Марина, её старшая сестра, сначала сочувствовала, потом начала намекать, что гостить неделю — это уже перебор. У неё своя семья, свои проблемы.
— Может, тебе стоит первой позвонить? — предложила она за завтраком в субботу.
— НИ ЗА ЧТО! — отрезала Лена. — Он должен понять, что был неправ!
— А если не поймёт?
— Поймёт. Куда он денется?
Но внутренний голос шептал, что Герман не из тех, кто легко меняет решения. За пять лет брака она хорошо изучила его характер — спокойный, уравновешенный, но если уж он взрывался, то это надолго.
В воскресенье вечером Лена не выдержала. Собрала вещи, попрощалась с сестрой и поехала домой. Всю дорогу репетировала речь — не извинения, нет, но что-то примирительное. Может, предложит компромисс — пусть свекровь приходит, но предупреждает заранее.
Ключ повернулся в замке. Квартира встретила её тишиной и полумраком. На столе в прихожей лежал белый конверт.
Лена взяла его дрожащими руками. Внутри — документы на развод и записка, написанная знакомым почерком Германа:
«Освободи квартиру до конца недели. Вещи можешь забрать в любое время, когда меня не будет дома. График моей работы тебе известен. Ключи оставь у консьержки».
Ноги подкосились. Лена тяжело опустилась на пуфик в прихожей. Неужели всё? Неужели он серьёзно?
Она прошла в гостиную. На журнальном столике лежала ещё одна бумага — договор дарения. Герман передавал свою долю в квартире матери. Теперь жильё полностью принадлежало Валентине Петровне.
Звук ключа в замке заставил её вздрогнуть.

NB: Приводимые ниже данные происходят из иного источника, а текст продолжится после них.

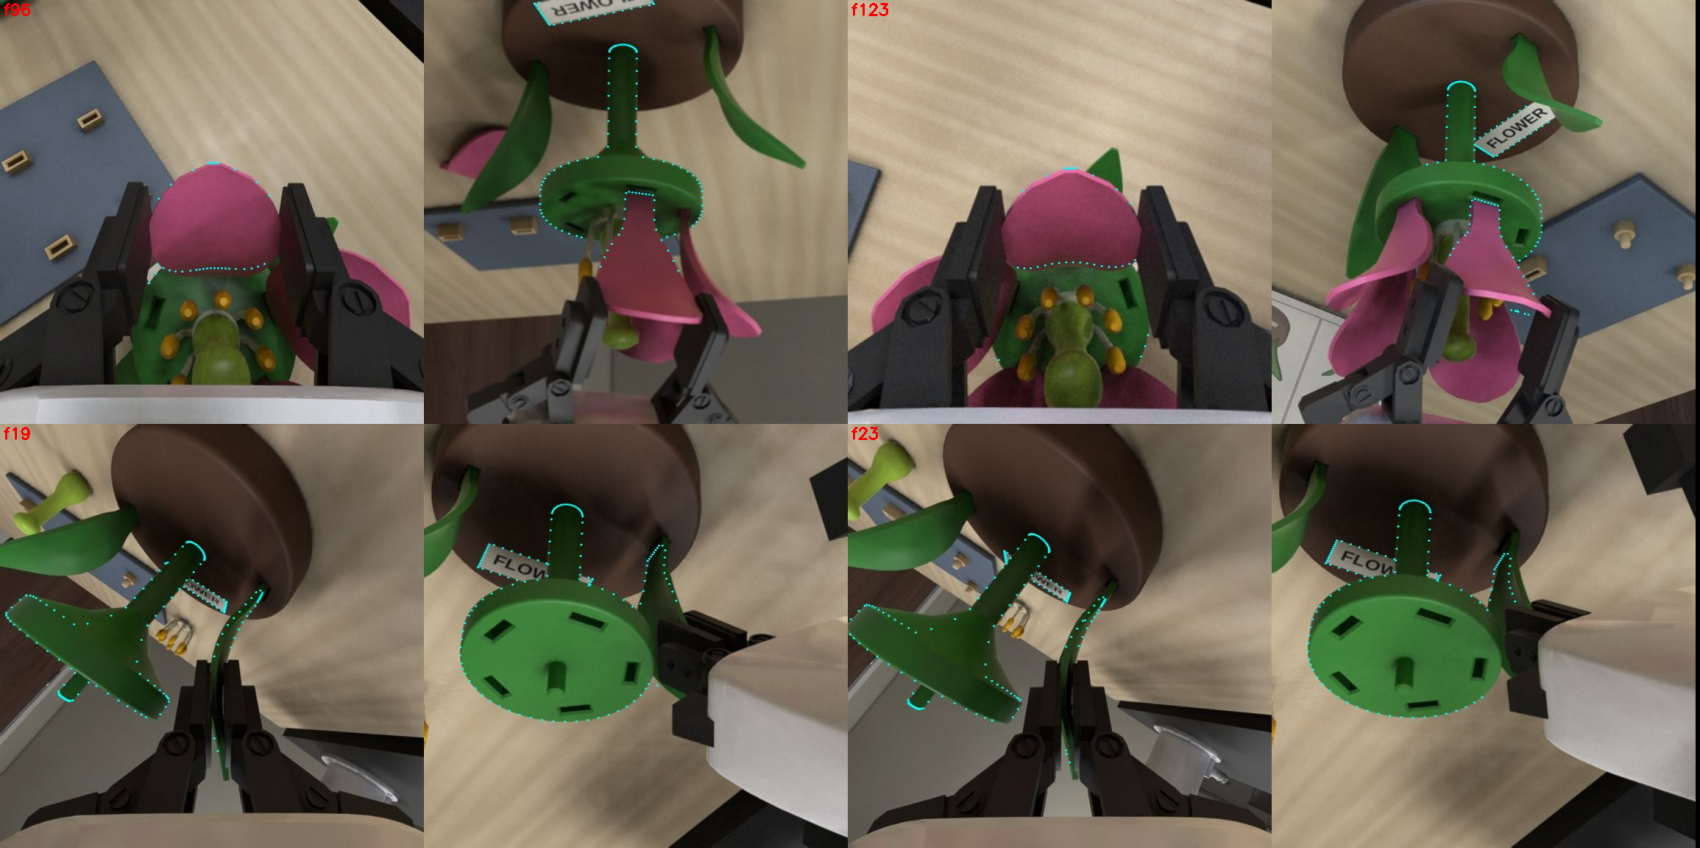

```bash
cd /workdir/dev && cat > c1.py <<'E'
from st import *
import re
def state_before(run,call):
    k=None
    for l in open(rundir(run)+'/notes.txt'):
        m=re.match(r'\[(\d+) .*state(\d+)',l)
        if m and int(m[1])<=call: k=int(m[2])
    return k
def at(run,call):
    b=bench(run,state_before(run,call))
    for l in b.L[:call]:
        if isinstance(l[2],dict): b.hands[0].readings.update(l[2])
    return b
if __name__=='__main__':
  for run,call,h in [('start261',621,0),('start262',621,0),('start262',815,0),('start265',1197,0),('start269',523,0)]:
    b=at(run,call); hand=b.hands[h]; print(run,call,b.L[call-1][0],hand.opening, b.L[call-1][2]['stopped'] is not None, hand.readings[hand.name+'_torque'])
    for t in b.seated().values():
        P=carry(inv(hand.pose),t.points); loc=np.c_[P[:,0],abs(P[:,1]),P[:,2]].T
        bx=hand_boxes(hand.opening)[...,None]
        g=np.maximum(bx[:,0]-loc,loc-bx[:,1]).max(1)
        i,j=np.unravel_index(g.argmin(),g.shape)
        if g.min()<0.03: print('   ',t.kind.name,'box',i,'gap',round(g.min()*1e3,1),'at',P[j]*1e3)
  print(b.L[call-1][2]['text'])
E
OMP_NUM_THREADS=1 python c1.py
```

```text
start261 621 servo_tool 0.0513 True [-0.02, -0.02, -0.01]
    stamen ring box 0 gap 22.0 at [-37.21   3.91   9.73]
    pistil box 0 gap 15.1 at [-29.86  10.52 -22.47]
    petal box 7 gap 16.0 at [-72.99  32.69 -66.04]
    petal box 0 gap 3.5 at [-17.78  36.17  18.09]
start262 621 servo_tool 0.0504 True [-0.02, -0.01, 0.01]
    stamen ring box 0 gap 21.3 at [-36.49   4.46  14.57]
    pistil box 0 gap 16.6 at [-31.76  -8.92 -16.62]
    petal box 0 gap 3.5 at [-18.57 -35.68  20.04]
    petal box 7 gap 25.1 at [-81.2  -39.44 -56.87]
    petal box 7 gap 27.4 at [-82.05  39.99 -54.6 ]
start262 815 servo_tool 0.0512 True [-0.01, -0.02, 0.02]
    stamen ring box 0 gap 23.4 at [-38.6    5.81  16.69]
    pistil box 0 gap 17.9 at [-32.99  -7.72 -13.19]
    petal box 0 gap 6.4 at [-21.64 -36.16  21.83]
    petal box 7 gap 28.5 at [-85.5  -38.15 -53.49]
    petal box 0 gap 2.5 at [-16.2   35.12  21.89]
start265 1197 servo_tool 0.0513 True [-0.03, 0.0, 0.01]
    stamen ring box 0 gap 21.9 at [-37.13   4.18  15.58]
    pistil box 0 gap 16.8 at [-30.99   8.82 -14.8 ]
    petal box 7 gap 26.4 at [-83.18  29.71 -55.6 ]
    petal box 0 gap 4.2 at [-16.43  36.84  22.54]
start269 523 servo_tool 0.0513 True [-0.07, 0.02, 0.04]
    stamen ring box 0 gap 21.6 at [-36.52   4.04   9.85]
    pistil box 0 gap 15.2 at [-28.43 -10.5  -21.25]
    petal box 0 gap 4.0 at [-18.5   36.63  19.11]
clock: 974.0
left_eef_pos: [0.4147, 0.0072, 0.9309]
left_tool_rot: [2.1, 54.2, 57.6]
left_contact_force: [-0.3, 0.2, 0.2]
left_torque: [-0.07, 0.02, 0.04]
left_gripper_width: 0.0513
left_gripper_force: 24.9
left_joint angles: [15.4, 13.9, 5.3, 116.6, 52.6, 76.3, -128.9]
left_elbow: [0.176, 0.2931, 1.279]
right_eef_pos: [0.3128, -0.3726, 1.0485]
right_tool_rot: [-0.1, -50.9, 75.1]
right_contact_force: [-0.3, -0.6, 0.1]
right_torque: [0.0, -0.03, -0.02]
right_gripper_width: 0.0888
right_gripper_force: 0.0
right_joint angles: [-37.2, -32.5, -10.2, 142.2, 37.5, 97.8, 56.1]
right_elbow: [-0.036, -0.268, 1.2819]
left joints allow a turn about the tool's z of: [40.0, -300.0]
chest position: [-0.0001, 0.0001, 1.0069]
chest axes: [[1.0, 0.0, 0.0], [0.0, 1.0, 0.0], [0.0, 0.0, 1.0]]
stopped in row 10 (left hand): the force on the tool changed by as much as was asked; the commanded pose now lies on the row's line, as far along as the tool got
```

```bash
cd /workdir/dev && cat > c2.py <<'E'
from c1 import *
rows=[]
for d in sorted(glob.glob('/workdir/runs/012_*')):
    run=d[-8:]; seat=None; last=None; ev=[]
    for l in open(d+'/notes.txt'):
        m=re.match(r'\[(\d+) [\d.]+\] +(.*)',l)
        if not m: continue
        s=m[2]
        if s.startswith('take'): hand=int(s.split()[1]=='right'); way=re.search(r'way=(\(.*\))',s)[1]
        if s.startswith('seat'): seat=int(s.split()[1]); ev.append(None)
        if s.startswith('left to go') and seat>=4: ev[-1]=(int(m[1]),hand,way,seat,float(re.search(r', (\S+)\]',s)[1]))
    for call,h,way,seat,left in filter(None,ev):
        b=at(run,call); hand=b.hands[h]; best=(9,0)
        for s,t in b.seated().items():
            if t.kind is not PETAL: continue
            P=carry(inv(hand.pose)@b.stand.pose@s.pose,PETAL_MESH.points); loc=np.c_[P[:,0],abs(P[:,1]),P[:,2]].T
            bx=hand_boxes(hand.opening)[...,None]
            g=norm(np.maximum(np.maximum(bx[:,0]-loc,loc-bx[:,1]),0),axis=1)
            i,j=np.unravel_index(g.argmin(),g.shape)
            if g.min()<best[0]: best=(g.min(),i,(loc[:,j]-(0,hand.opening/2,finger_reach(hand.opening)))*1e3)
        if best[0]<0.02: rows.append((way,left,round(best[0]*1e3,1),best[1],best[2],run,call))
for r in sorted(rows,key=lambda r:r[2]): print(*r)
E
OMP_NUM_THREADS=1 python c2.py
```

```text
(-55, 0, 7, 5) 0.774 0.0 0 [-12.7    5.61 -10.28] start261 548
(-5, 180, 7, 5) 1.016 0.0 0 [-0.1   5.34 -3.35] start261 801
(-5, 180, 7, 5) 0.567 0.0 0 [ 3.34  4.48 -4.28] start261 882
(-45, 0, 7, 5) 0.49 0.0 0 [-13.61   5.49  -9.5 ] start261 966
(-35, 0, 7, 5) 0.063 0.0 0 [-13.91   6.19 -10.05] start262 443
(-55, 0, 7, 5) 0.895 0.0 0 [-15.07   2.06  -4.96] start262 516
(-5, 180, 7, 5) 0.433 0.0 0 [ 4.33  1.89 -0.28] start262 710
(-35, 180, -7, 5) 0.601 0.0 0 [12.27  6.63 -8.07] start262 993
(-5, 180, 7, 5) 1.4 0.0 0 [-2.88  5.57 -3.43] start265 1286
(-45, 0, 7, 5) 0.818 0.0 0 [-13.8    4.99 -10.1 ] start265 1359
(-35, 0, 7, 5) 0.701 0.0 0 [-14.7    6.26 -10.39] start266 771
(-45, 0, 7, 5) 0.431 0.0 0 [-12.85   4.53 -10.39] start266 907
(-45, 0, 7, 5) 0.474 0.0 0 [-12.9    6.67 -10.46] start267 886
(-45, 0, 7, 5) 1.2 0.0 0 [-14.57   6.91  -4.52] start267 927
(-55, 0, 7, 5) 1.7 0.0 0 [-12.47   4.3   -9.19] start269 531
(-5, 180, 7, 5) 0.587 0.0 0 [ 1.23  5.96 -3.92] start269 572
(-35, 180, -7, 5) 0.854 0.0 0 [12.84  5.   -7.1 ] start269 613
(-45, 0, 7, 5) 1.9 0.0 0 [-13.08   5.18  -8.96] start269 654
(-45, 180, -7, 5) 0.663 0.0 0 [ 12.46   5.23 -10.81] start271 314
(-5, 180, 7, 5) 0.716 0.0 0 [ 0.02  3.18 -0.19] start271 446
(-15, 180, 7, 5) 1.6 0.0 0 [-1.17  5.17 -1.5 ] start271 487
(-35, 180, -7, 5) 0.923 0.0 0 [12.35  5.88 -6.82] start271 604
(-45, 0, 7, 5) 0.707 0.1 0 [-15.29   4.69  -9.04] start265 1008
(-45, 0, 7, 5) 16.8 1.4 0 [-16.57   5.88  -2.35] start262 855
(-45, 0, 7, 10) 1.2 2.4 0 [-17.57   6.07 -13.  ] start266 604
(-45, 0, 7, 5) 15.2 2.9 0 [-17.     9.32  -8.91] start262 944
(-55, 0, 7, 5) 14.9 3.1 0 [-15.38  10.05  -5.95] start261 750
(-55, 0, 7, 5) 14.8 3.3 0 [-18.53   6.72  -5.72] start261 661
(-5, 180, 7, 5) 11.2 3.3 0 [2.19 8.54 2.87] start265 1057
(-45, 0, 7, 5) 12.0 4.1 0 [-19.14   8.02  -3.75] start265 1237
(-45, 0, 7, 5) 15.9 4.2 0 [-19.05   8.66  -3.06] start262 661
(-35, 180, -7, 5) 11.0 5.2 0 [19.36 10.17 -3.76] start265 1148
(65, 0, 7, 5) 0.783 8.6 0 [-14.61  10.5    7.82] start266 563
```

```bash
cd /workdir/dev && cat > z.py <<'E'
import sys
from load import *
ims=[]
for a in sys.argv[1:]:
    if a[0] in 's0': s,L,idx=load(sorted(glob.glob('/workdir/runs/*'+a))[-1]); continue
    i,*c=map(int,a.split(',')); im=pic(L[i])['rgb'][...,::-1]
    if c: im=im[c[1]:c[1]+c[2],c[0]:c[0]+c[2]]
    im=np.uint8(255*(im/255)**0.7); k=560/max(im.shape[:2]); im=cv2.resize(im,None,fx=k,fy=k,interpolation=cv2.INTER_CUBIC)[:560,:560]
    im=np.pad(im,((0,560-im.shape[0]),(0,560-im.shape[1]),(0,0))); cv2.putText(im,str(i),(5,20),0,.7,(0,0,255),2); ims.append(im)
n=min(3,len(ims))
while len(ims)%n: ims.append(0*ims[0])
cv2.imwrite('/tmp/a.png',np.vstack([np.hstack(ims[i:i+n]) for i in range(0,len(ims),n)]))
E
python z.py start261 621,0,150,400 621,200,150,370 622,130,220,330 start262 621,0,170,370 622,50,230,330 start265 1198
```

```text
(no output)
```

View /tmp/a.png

Герман вошёл, увидел её и помрачнел.
— Ты здесь.
— Герман, нам нужно поговорить...
— Нет, не нужно. Всё уже сказано.
— Ты не можешь вот так просто меня выгнать!
— Могу и выгоняю. Это квартира моей матери, забыла?
— Герман, ну давай обсудим...
— Я был у мамы, — перебил он. — У неё вчера поднялось давление до двухсот. Скорая еле откачала. Сейчас в больнице лежит.
— И что? — Лена пожала плечами. — У всех пожилых давление скачет.
Герман посмотрел на неё так, словно видел впервые.
— Даже сейчас... Даже услышав, что человек в больнице, ты не можешь проявить хоть каплю сочувствия?
— Да ну тебя к чертям собачьим! Маменькин сынок! Всю жизнь под её юбкой просидишь!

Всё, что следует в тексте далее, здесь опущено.